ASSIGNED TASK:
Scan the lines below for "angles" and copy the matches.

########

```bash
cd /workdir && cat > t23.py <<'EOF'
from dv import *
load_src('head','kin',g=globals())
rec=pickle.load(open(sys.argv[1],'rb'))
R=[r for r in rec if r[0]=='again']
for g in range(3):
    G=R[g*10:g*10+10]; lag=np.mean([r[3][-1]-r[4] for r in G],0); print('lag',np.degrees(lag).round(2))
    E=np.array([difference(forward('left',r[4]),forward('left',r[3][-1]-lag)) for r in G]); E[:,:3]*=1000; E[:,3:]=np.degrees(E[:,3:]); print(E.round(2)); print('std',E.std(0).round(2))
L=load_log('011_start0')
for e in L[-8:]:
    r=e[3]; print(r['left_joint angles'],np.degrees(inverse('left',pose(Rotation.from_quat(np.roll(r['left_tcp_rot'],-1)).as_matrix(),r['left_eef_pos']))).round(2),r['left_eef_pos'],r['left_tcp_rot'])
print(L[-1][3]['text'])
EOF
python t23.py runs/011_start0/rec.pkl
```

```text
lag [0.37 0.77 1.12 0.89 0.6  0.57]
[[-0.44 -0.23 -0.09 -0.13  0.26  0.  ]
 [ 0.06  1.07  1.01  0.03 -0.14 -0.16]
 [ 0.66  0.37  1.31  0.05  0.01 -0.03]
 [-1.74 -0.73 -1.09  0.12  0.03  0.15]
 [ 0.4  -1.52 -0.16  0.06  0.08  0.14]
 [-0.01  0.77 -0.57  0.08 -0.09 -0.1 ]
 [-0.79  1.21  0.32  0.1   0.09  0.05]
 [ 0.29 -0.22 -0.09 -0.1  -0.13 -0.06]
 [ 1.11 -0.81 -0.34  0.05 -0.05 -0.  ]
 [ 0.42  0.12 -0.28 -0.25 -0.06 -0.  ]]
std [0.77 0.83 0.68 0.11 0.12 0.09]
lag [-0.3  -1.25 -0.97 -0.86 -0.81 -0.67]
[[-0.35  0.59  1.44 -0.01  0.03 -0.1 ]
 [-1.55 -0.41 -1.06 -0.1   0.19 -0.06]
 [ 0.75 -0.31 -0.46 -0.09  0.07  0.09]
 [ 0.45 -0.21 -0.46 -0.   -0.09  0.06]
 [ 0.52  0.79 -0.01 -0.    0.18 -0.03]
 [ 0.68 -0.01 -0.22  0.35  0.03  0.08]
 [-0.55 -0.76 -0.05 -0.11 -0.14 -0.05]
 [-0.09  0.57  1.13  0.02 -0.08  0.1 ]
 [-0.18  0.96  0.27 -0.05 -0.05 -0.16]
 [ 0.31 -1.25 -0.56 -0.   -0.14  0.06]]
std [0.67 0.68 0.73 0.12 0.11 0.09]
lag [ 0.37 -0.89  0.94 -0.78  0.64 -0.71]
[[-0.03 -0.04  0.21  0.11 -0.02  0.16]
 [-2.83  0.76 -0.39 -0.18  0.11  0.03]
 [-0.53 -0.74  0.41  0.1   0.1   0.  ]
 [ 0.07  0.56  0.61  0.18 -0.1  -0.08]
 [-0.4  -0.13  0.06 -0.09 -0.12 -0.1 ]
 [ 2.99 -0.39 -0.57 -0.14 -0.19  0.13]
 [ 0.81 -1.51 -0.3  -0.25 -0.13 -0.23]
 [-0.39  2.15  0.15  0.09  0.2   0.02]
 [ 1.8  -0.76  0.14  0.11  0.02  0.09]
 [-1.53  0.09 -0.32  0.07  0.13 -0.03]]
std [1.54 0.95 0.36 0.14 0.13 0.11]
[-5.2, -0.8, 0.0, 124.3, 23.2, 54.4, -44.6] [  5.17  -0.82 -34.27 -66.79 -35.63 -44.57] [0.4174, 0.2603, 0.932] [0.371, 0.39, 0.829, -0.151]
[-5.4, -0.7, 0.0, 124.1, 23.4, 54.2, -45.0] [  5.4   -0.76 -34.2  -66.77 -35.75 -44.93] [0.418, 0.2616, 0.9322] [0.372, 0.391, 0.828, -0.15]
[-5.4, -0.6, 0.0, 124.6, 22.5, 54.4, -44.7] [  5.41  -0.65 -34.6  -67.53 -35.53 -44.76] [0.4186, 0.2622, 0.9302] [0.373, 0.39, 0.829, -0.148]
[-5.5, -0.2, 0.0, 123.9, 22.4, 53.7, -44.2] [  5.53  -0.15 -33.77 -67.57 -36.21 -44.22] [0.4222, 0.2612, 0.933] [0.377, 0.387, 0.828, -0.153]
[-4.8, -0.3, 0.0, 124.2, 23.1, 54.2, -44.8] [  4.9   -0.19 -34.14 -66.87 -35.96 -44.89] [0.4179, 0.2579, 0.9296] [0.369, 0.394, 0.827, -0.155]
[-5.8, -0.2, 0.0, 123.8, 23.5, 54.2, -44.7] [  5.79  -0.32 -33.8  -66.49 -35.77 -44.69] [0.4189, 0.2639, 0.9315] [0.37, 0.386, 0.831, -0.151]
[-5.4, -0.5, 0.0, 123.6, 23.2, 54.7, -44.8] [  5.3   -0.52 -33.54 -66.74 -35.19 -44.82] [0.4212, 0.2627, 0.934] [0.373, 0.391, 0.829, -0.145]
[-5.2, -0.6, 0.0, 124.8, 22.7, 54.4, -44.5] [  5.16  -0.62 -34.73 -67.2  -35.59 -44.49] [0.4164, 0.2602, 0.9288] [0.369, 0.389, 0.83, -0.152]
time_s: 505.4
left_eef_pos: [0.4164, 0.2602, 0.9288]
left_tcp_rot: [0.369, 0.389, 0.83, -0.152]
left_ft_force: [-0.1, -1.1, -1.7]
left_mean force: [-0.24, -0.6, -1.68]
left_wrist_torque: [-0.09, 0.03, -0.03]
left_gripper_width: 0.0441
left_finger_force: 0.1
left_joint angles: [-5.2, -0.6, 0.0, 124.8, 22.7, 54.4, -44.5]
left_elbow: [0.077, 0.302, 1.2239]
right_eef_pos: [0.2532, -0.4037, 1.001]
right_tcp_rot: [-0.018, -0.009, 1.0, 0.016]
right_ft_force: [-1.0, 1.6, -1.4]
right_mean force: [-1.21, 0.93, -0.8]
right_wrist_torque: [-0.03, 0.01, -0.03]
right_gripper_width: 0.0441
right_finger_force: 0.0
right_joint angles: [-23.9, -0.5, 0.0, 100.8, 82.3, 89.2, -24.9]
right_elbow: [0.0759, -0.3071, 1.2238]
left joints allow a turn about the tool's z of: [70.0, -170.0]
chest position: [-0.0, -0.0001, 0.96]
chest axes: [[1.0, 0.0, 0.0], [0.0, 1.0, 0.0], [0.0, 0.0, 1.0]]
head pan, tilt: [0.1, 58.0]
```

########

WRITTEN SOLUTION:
    r=e[3]; print(r['left_joint angles'],np.degrees(inverse('left',pose(Rotation.from_quat(np.roll(r['left_tcp_rot'],-1)).as_matrix(),r['left_eef_pos']))).round(2),r['left_eef_pos'],r['left_tcp_rot'])
left_joint angles: [-5.2, -0.6, 0.0, 124.8, 22.7, 54.4, -44.5]
right_joint angles: [-23.9, -0.5, 0.0, 100.8, 82.3, 89.2, -24.9]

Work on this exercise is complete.